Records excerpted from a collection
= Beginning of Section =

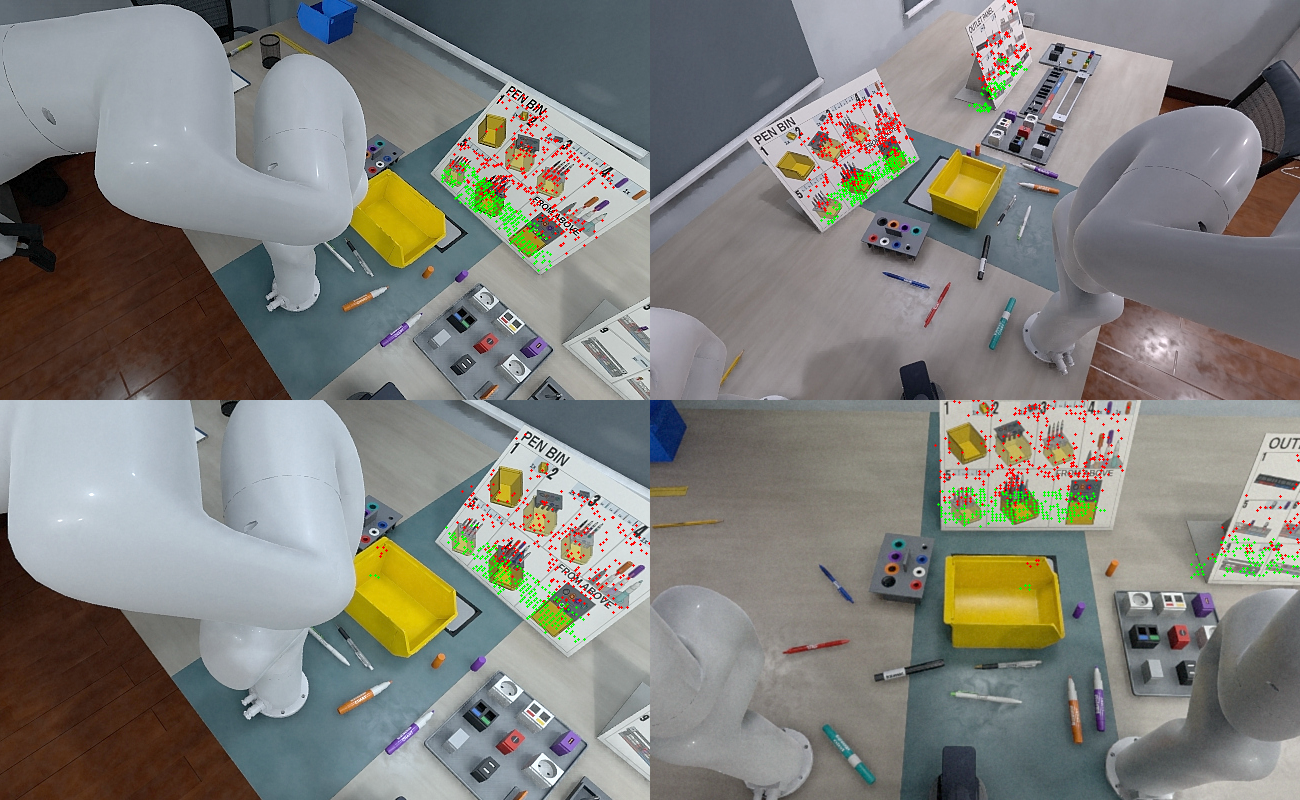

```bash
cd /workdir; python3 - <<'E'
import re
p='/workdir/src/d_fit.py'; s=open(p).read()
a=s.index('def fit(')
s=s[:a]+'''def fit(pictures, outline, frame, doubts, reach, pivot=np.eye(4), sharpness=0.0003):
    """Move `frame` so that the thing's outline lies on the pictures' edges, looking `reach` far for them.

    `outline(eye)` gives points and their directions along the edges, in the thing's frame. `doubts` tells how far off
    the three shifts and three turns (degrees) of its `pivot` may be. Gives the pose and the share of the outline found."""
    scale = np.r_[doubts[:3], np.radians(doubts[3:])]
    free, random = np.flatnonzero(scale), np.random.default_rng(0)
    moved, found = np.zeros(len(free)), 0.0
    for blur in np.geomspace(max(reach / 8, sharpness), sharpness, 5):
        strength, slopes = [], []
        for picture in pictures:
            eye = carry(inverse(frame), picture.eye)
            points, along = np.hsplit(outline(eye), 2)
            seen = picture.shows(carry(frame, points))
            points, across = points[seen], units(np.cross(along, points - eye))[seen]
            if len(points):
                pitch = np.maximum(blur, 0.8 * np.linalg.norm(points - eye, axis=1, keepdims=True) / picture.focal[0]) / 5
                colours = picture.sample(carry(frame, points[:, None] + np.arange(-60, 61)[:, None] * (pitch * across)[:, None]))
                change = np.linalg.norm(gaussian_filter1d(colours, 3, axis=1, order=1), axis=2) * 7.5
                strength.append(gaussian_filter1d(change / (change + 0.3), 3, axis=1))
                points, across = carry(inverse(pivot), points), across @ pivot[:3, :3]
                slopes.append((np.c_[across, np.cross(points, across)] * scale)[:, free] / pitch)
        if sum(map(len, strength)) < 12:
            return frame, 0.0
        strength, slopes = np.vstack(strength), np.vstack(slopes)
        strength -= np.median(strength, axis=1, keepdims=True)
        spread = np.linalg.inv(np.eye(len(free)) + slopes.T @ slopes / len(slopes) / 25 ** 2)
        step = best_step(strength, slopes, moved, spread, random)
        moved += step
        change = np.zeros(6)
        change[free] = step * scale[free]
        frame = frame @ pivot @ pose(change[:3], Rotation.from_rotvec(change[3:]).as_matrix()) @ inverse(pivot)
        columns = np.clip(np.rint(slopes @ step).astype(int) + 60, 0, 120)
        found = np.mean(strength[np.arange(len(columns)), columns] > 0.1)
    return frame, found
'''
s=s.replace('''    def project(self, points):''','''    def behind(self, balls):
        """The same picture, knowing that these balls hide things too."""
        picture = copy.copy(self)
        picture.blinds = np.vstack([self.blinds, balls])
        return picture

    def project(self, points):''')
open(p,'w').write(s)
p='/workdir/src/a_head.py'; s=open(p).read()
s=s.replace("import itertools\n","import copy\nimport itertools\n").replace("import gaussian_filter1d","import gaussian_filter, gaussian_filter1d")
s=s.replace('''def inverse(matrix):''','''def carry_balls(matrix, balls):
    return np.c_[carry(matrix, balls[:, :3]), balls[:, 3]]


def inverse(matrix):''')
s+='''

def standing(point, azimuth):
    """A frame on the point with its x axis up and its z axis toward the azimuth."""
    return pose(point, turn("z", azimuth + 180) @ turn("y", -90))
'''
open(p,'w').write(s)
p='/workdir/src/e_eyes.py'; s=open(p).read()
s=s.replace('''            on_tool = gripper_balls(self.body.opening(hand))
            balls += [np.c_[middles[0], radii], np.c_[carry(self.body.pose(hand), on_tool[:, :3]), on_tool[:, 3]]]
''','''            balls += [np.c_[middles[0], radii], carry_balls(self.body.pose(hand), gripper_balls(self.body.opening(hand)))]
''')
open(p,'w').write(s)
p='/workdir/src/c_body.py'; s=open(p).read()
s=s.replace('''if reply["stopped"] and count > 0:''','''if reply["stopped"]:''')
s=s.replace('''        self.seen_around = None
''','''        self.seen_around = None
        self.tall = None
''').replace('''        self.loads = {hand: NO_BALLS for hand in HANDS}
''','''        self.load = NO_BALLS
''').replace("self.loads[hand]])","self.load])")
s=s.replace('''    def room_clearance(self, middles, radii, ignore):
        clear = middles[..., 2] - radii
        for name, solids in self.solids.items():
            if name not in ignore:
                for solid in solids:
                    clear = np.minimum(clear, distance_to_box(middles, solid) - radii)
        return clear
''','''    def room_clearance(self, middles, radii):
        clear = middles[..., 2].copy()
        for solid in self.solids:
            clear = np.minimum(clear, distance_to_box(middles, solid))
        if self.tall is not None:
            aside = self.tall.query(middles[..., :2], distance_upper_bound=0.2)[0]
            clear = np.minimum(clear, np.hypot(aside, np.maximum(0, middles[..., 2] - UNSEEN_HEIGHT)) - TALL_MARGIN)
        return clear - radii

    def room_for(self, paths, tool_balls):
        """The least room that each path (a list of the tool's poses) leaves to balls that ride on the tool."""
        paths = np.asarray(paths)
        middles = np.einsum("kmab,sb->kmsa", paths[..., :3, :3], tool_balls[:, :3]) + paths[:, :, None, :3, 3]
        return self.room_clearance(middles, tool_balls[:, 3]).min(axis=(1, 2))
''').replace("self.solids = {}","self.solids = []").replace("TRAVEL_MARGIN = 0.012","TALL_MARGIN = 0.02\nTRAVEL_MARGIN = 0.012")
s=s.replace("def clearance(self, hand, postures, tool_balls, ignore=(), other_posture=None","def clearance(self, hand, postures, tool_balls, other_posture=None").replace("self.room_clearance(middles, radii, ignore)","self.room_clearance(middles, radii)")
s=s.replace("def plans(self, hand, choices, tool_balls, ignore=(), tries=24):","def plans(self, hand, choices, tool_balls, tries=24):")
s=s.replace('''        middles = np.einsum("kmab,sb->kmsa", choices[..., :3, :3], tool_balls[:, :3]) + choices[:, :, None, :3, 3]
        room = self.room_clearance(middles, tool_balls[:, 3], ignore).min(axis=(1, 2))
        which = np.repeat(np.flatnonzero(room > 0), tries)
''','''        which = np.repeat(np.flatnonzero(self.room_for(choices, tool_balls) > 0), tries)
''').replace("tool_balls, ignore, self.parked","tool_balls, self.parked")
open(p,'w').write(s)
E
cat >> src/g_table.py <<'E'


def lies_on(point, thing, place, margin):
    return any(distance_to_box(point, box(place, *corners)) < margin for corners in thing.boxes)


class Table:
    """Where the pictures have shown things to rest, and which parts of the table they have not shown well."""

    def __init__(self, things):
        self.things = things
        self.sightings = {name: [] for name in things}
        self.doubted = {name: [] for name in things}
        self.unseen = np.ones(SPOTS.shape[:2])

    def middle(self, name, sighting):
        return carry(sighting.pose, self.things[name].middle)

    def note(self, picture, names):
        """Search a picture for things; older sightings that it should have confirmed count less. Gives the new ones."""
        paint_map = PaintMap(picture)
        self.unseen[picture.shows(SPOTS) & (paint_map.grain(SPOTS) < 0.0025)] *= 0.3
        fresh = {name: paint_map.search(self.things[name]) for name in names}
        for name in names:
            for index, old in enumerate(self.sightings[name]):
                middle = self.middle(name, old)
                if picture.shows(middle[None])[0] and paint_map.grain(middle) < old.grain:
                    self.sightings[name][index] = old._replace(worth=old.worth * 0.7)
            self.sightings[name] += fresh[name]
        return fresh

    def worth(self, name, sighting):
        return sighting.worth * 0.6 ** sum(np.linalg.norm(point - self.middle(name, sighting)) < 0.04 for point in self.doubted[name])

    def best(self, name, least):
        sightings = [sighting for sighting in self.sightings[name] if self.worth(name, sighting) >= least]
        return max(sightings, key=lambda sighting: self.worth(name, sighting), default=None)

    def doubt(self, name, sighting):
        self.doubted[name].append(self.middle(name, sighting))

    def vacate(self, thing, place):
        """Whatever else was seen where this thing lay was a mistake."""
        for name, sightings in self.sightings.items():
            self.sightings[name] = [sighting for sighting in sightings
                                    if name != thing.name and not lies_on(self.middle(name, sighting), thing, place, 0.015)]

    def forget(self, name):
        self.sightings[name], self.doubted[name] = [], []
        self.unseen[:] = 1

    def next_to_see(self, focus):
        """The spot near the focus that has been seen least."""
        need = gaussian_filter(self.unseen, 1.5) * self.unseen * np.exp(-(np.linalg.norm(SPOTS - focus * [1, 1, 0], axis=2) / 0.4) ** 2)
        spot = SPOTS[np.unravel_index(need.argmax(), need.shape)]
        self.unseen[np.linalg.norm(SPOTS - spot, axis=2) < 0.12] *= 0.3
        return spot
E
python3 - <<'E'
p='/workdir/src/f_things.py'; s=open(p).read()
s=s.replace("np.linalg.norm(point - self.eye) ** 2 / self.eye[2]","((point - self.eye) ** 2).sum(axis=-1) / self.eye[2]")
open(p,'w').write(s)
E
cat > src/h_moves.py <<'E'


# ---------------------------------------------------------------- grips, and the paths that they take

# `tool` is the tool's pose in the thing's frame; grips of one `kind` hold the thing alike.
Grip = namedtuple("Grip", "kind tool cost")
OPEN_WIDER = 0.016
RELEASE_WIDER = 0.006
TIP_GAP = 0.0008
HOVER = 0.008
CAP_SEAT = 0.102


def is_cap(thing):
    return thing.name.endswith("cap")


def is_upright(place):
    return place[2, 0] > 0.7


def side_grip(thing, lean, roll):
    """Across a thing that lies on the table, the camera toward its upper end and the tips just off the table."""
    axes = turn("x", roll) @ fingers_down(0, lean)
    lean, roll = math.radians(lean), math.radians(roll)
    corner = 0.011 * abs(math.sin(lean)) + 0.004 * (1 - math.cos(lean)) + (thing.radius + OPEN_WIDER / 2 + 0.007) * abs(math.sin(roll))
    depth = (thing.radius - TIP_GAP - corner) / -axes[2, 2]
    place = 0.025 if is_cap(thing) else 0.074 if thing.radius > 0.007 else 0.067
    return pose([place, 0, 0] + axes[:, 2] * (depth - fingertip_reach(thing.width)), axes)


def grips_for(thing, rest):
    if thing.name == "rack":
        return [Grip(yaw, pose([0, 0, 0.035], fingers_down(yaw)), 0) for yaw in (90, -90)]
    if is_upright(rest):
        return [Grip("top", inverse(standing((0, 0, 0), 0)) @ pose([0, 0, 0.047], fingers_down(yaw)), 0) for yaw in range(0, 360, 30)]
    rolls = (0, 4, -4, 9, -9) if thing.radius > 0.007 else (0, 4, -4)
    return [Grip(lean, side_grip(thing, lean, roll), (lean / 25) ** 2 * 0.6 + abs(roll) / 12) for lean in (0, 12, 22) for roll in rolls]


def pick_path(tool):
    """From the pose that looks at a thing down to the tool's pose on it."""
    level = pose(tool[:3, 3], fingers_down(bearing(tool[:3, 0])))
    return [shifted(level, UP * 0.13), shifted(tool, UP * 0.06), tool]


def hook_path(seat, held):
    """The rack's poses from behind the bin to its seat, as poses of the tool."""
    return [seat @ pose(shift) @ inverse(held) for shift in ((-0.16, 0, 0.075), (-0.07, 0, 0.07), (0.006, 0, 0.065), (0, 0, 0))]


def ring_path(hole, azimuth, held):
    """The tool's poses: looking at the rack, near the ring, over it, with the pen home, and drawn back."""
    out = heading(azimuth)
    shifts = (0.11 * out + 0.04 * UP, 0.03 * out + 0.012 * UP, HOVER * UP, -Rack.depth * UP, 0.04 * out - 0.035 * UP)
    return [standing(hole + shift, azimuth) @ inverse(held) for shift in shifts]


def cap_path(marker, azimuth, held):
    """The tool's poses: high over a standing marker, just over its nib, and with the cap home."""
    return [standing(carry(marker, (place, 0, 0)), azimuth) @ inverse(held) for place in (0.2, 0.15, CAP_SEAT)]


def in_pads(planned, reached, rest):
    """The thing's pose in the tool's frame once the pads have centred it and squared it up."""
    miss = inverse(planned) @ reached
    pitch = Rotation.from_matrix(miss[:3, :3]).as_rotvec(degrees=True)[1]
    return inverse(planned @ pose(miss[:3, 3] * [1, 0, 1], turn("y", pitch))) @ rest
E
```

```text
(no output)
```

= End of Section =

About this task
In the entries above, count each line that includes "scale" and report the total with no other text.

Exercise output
4